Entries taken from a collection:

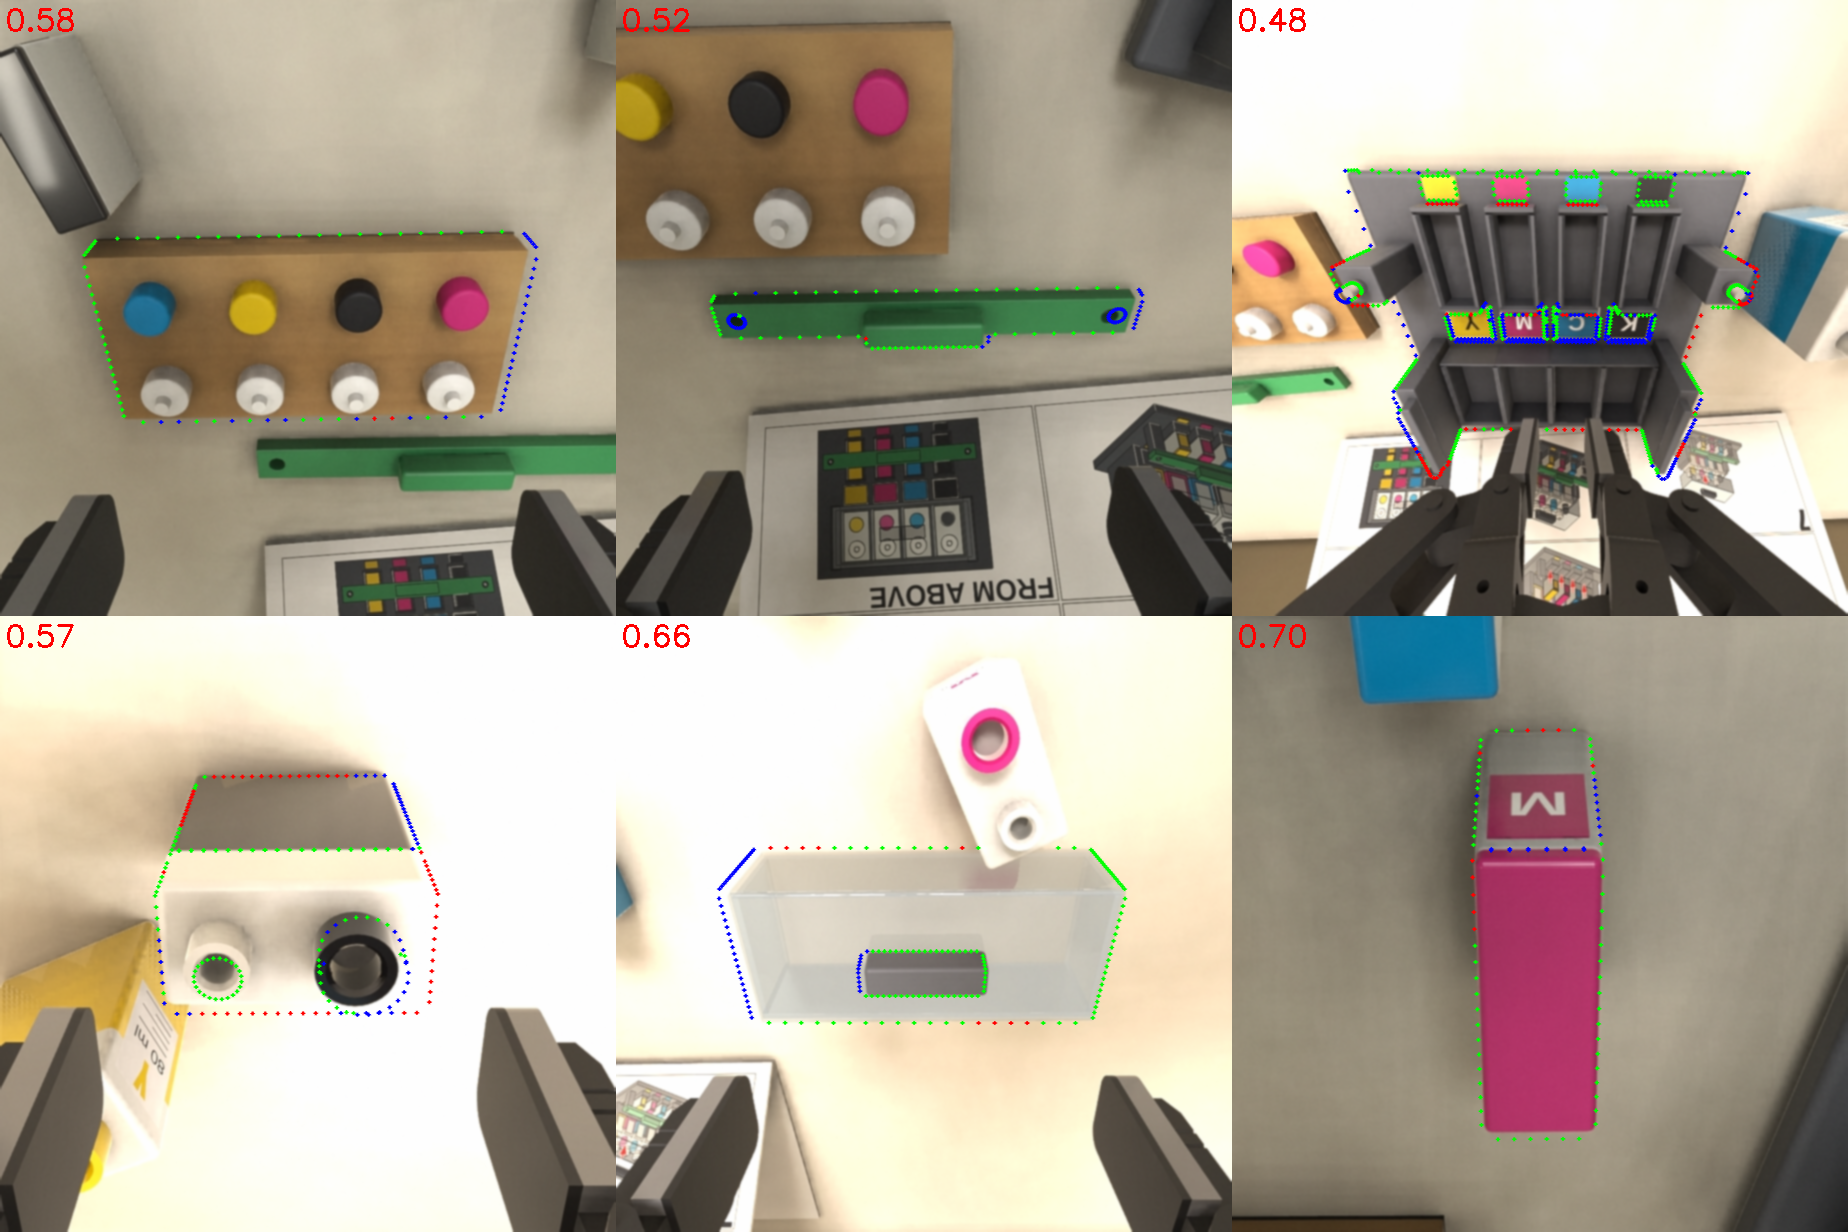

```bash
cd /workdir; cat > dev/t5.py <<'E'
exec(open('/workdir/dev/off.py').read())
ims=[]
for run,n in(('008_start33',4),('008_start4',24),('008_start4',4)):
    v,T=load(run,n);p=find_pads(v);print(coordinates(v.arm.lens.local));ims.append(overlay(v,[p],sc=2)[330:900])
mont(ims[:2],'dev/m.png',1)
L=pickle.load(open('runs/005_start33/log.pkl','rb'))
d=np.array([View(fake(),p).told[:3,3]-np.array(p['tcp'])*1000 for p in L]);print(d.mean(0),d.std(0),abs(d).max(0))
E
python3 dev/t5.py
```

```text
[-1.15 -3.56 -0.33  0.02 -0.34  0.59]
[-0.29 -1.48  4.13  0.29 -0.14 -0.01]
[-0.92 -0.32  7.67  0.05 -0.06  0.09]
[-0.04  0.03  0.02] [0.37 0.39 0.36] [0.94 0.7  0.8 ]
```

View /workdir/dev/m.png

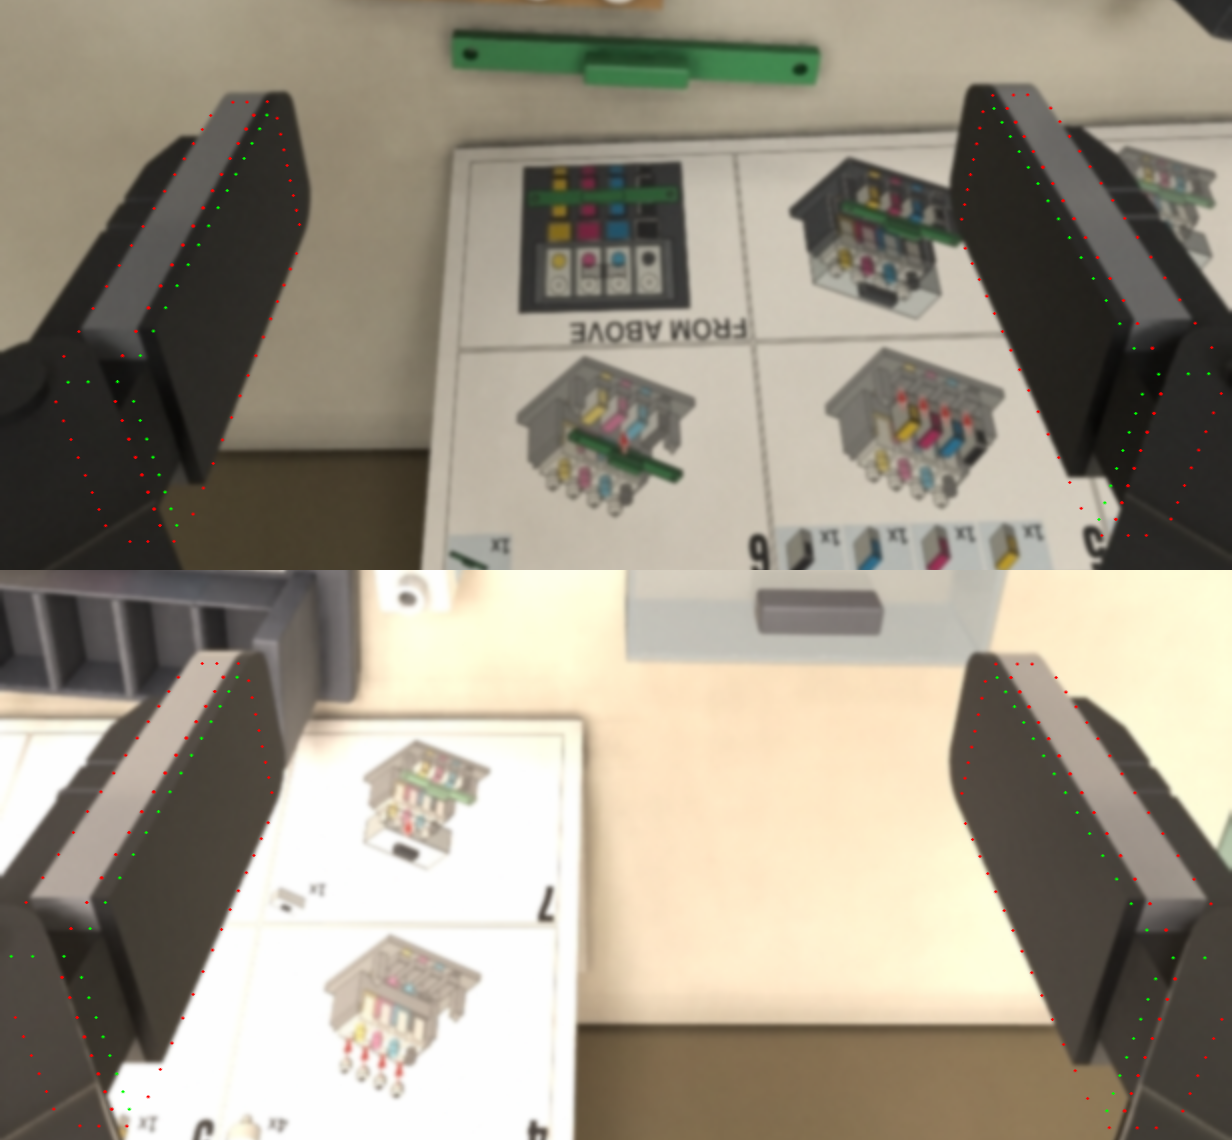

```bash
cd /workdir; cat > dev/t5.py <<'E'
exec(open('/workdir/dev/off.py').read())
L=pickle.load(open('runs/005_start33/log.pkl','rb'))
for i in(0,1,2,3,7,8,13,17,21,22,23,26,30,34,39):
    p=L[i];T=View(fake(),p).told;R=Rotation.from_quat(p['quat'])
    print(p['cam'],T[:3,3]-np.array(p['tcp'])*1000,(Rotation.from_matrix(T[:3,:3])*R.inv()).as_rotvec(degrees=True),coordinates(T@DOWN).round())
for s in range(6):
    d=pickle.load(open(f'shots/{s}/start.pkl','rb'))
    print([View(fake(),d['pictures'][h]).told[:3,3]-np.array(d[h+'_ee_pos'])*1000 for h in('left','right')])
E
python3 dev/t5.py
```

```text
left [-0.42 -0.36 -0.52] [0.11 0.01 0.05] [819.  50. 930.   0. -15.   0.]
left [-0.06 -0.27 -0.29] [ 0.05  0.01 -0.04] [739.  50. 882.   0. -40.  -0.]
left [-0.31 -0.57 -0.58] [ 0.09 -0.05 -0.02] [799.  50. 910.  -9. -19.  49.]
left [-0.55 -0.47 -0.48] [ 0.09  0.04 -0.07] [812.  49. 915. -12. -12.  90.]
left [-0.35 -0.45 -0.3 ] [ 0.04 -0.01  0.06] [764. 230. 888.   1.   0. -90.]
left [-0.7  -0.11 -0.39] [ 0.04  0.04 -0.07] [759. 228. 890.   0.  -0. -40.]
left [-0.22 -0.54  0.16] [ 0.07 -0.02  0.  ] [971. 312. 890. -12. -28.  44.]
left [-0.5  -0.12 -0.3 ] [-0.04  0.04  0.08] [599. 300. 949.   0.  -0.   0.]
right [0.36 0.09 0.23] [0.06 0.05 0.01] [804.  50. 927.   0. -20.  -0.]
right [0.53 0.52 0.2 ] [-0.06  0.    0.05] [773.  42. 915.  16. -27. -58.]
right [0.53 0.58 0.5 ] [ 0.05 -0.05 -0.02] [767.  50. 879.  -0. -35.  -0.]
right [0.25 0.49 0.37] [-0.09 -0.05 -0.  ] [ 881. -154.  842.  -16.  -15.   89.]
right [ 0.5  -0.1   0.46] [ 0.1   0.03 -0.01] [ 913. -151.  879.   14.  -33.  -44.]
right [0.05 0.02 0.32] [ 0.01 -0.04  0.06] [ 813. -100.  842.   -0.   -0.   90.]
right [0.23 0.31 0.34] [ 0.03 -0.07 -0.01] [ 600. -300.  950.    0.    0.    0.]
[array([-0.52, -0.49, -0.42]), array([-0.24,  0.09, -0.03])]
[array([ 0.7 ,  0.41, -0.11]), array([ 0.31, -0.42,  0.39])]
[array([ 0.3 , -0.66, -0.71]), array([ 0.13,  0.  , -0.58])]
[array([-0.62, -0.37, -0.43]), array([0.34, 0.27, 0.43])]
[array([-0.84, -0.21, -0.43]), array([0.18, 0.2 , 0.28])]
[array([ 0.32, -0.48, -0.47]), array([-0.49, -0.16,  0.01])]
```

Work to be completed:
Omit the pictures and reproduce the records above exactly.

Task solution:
```bash
cd /workdir; cat > dev/t5.py <<'E'
exec(open('/workdir/dev/off.py').read())
ims=[]
for run,n in(('008_start33',4),('008_start4',24),('008_start4',4)):
    v,T=load(run,n);p=find_pads(v);print(coordinates(v.arm.lens.local));ims.append(overlay(v,[p],sc=2)[330:900])
mont(ims[:2],'dev/m.png',1)
L=pickle.load(open('runs/005_start33/log.pkl','rb'))
d=np.array([View(fake(),p).told[:3,3]-np.array(p['tcp'])*1000 for p in L]);print(d.mean(0),d.std(0),abs(d).max(0))
E
python3 dev/t5.py
```

```text
[-1.15 -3.56 -0.33  0.02 -0.34  0.59]
[-0.29 -1.48  4.13  0.29 -0.14 -0.01]
[-0.92 -0.32  7.67  0.05 -0.06  0.09]
[-0.04  0.03  0.02] [0.37 0.39 0.36] [0.94 0.7  0.8 ]
```

View /workdir/dev/m.png


```bash
cd /workdir; cat > dev/t5.py <<'E'
exec(open('/workdir/dev/off.py').read())
L=pickle.load(open('runs/005_start33/log.pkl','rb'))
for i in(0,1,2,3,7,8,13,17,21,22,23,26,30,34,39):
    p=L[i];T=View(fake(),p).told;R=Rotation.from_quat(p['quat'])
    print(p['cam'],T[:3,3]-np.array(p['tcp'])*1000,(Rotation.from_matrix(T[:3,:3])*R.inv()).as_rotvec(degrees=True),coordinates(T@DOWN).round())
for s in range(6):
    d=pickle.load(open(f'shots/{s}/start.pkl','rb'))
    print([View(fake(),d['pictures'][h]).told[:3,3]-np.array(d[h+'_ee_pos'])*1000 for h in('left','right')])
E
python3 dev/t5.py
```

```text
left [-0.42 -0.36 -0.52] [0.11 0.01 0.05] [819.  50. 930.   0. -15.   0.]
left [-0.06 -0.27 -0.29] [ 0.05  0.01 -0.04] [739.  50. 882.   0. -40.  -0.]
left [-0.31 -0.57 -0.58] [ 0.09 -0.05 -0.02] [799.  50. 910.  -9. -19.  49.]
left [-0.55 -0.47 -0.48] [ 0.09  0.04 -0.07] [812.  49. 915. -12. -12.  90.]
left [-0.35 -0.45 -0.3 ] [ 0.04 -0.01  0.06] [764. 230. 888.   1.   0. -90.]
left [-0.7  -0.11 -0.39] [ 0.04  0.04 -0.07] [759. 228. 890.   0.  -0. -40.]
left [-0.22 -0.54  0.16] [ 0.07 -0.02  0.  ] [971. 312. 890. -12. -28.  44.]
left [-0.5  -0.12 -0.3 ] [-0.04  0.04  0.08] [599. 300. 949.   0.  -0.   0.]
right [0.36 0.09 0.23] [0.06 0.05 0.01] [804.  50. 927.   0. -20.  -0.]
right [0.53 0.52 0.2 ] [-0.06  0.    0.05] [773.  42. 915.  16. -27. -58.]
right [0.53 0.58 0.5 ] [ 0.05 -0.05 -0.02] [767.  50. 879.  -0. -35.  -0.]
right [0.25 0.49 0.37] [-0.09 -0.05 -0.  ] [ 881. -154.  842.  -16.  -15.   89.]
right [ 0.5  -0.1   0.46] [ 0.1   0.03 -0.01] [ 913. -151.  879.   14.  -33.  -44.]
right [0.05 0.02 0.32] [ 0.01 -0.04  0.06] [ 813. -100.  842.   -0.   -0.   90.]
right [0.23 0.31 0.34] [ 0.03 -0.07 -0.01] [ 600. -300.  950.    0.    0.    0.]
[array([-0.52, -0.49, -0.42]), array([-0.24,  0.09, -0.03])]
[array([ 0.7 ,  0.41, -0.11]), array([ 0.31, -0.42,  0.39])]
[array([ 0.3 , -0.66, -0.71]), array([ 0.13,  0.  , -0.58])]
[array([-0.62, -0.37, -0.43]), array([0.34, 0.27, 0.43])]
[array([-0.84, -0.21, -0.43]), array([0.18, 0.2 , 0.28])]
[array([ 0.32, -0.48, -0.47]), array([-0.49, -0.16,  0.01])]
```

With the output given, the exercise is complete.